When Simplicity is Not Enough
For the last several years, I’ve chosen to live a simpler life. I have minimized what choices I make in a day by limiting my clothes, what I bring into my home, what apps I use, how much gear I have, etc. I’ve worked hard to bring peace through the systems I implemented. Last month, those systems were shattered when I survived a mass shooting. March 27, 2023, a shooter shot through the doors at my workplace, killing six people and forever changing the lives of the families that lost a loved one, everyone in the building, including children and adults, and the parents of every child at the school, and a whole community of people who call Covenant home.
Those first weeks were incredibly hard. My nervous system was blaring at 1000%, and I could still hear gunshots echoing in the halls and could not get what I saw out of my head. I still had to work, but I could not think. I still had to get myself dressed and get food in my body. I lost 15 pounds and could not sleep for weeks, but I kept going because really there was no other option.
The shooting occurred the week of Good Friday – the week before Easter. The day that represents the hope of the Christian faith. I had been trying to get myself back into church for months but could not bring myself to walk through the doors with all the questions and doubts I had. That Good Friday, I found myself in church soaking in the hopeful darkness that Good Friday represents. Easter morning, I went again and listened to a message about hope but also about confusion and how it was okay to come to the Easter story from a different place. (listen below to the sermon from Journey Church in Brentwood, TN)

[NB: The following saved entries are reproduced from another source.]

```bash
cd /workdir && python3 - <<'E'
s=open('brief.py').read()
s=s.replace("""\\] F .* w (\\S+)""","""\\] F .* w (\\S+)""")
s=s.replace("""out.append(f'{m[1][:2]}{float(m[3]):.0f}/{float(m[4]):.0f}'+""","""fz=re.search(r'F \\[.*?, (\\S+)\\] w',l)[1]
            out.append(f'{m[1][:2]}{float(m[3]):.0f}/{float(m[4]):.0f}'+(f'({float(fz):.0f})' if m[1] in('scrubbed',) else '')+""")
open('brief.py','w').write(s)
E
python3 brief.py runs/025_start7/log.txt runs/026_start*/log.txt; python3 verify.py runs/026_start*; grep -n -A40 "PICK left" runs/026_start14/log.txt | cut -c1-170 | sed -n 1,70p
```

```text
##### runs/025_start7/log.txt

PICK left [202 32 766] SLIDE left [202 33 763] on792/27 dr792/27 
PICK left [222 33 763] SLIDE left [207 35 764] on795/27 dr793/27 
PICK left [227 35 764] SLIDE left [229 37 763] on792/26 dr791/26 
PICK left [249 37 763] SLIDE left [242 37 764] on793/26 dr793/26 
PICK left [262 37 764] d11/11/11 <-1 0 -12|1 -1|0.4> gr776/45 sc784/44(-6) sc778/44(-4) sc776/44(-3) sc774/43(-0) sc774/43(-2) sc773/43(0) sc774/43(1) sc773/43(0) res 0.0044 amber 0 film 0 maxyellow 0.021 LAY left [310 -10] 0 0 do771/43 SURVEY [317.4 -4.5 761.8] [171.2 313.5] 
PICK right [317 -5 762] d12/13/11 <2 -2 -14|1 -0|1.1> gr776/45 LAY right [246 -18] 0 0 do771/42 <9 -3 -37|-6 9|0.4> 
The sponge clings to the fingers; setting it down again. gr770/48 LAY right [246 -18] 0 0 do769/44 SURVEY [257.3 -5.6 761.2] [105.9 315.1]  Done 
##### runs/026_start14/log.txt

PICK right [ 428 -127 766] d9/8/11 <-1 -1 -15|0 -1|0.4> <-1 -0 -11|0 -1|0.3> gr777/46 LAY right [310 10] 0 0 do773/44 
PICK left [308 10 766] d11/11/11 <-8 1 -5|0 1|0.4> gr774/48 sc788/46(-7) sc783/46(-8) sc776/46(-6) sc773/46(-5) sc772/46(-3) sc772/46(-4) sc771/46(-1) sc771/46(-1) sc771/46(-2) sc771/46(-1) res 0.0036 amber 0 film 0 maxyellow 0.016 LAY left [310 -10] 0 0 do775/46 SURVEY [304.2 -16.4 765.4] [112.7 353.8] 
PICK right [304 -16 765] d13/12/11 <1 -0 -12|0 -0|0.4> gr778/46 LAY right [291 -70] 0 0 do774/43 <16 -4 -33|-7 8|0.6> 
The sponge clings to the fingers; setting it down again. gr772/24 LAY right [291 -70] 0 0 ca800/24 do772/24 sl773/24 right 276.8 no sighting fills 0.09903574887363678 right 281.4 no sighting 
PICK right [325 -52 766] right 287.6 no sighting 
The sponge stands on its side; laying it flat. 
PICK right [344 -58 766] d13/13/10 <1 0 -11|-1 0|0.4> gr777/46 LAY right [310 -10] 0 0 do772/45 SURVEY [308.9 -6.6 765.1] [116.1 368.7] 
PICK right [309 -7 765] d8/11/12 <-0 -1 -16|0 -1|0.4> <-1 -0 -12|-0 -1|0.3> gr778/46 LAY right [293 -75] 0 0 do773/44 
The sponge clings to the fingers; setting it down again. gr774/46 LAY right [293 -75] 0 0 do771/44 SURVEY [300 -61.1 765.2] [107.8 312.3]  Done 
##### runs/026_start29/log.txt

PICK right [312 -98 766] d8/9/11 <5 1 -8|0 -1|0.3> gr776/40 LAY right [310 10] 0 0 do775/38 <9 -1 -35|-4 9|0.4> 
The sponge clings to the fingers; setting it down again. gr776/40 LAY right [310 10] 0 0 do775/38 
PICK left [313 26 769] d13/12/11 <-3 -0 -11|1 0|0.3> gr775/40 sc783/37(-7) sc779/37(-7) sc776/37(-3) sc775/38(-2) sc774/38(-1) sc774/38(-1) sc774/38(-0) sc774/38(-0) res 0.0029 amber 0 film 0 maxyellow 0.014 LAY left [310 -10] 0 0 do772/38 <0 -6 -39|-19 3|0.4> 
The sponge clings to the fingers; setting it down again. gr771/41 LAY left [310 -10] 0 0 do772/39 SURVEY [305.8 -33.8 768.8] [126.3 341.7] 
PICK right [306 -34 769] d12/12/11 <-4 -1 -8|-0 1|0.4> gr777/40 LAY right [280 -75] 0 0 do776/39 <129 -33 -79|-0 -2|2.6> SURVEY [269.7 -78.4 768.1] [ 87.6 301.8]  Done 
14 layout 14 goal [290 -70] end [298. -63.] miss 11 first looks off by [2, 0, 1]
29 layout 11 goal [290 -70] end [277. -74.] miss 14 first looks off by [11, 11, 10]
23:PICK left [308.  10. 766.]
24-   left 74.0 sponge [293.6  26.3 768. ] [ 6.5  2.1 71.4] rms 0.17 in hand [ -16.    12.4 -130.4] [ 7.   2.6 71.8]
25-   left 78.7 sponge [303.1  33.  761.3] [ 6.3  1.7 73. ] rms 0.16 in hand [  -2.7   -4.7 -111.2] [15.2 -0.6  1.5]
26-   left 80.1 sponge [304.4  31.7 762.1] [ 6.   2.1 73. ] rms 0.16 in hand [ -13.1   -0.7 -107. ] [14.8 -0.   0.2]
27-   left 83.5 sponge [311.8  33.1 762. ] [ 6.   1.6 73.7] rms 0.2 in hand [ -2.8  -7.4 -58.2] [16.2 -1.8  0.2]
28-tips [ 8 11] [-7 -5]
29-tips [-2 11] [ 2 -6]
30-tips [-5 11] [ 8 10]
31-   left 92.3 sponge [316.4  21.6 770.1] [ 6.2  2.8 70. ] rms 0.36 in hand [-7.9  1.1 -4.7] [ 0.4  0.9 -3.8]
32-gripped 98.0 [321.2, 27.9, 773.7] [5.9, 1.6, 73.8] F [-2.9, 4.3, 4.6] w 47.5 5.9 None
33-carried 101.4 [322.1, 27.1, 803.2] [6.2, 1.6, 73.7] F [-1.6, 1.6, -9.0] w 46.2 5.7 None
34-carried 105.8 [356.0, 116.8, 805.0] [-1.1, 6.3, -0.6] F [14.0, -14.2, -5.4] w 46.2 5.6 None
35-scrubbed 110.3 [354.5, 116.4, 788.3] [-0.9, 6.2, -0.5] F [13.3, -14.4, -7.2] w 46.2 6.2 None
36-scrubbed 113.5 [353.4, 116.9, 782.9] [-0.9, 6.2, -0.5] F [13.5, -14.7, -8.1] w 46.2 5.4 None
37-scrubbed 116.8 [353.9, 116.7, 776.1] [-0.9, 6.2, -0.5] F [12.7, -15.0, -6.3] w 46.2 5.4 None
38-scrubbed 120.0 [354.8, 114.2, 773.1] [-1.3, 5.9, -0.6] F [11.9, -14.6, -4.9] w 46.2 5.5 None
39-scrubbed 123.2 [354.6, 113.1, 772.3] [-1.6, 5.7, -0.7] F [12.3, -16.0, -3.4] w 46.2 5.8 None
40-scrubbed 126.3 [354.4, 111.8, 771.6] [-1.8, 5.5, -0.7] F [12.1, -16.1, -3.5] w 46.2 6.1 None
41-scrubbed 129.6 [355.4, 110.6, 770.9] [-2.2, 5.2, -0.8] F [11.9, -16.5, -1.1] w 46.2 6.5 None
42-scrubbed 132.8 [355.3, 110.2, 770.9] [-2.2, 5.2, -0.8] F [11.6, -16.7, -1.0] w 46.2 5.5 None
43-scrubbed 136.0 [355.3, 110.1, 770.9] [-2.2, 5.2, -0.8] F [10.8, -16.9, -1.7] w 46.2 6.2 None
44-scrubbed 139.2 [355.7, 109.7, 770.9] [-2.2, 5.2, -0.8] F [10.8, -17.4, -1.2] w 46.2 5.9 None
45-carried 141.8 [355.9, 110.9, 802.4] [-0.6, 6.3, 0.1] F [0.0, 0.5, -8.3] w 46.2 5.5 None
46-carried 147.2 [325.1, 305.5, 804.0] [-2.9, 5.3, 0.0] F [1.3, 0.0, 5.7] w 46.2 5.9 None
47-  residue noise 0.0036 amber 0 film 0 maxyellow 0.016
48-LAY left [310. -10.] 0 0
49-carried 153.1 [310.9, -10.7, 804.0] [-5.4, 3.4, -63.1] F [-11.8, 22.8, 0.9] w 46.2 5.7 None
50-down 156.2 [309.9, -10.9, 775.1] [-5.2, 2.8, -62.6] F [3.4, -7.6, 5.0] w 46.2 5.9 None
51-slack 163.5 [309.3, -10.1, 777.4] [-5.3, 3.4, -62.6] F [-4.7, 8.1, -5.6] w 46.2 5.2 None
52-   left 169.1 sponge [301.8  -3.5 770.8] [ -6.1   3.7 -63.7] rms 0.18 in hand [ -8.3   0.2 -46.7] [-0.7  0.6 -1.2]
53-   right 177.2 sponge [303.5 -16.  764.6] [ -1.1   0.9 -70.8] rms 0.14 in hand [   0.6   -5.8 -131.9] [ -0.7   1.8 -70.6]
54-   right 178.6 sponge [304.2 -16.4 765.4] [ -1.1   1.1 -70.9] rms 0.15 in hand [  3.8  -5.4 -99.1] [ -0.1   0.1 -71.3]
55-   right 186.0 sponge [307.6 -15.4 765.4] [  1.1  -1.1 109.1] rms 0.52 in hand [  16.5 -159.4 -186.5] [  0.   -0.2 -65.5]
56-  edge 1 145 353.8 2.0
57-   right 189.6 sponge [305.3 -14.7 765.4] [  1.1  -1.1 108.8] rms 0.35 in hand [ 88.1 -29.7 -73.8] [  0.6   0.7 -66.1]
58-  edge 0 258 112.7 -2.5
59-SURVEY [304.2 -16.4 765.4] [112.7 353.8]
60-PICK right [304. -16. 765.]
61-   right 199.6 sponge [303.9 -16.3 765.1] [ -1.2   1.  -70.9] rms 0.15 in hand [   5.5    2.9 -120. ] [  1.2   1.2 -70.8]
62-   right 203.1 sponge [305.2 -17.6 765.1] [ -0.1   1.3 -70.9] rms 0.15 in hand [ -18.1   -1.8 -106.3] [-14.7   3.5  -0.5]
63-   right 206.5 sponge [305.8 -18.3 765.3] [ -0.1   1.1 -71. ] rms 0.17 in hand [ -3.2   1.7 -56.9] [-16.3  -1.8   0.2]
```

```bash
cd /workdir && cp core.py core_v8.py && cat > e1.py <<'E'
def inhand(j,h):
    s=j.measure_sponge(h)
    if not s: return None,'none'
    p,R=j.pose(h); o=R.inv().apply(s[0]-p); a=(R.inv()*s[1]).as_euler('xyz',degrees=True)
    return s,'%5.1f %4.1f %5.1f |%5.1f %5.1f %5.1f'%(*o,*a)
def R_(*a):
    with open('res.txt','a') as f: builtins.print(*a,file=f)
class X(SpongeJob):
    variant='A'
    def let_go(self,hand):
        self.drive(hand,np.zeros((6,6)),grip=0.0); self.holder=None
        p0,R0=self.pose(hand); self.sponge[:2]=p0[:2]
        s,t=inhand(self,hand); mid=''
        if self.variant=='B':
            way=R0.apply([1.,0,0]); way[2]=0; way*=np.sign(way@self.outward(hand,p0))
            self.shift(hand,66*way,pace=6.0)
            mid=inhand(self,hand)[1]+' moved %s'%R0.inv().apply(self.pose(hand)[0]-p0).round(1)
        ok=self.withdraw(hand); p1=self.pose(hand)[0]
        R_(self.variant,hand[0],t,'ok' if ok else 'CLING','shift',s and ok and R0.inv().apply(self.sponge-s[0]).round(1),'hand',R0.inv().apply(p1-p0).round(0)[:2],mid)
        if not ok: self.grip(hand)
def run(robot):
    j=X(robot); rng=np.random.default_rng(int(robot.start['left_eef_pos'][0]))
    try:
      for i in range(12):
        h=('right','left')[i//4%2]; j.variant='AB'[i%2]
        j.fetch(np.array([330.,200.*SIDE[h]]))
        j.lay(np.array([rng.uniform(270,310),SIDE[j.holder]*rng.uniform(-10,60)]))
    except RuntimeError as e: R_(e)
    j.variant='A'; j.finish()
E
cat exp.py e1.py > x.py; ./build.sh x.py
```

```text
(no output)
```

Over the past month, I’ve had a lot of time to think about what I could have done differently that day and have concluded there is nothing I could have changed. It’s hard to accept that, but I know it to be true now. All that is left is to keep moving forward. When everything is broken, it’s hard to pick up the pieces and start over, but that is where I find myself. Picking up the pieces of my life, asking questions of my faith, figuring out who I want and need to be after this is over, and how I make all these things fit together again.
What Has Not Changed
Some things have not changed. I have always believed in gun reform and that mental health resources need to be accessible to everyone. I will continue to vote and support people trying to make a difference. Seeing the young people of Nashville at the capital, along with three brave representatives, gave me hope for the political future. This could have made me see the darkness in the world, but I have seen so much good in people, and I’m going to choose to believe in this goodness over what I see in the news.
I’m keeping my life simple. While simplicity was not enough to get through this alone, it helped me keep a calm environment.
What Has Changed
I’ve always asked questions of my faith, but now it is different. I’m trying to set aside everything I thought I knew, all the easy answers, and search for a deeper meaning in what it means to be a follower of Jesus. Some people call it deconstruction, and that word can be scary for some people, but at this moment, it gives me the courage and curiosity to explore new aspects of believing and that brings me peace. I’ve started regularly attending the church I’ve gone to off and on for several years – a church that invites questions.
What it All Means
I’m unsure about this part, but things have changed and will continue to change.
It can be very uncomfortable to accept the truth that some things are beyond our control. But we have to. Otherwise, we run into the same walls over and over and over again. Or we freeze up. Either way, we don’t move forward.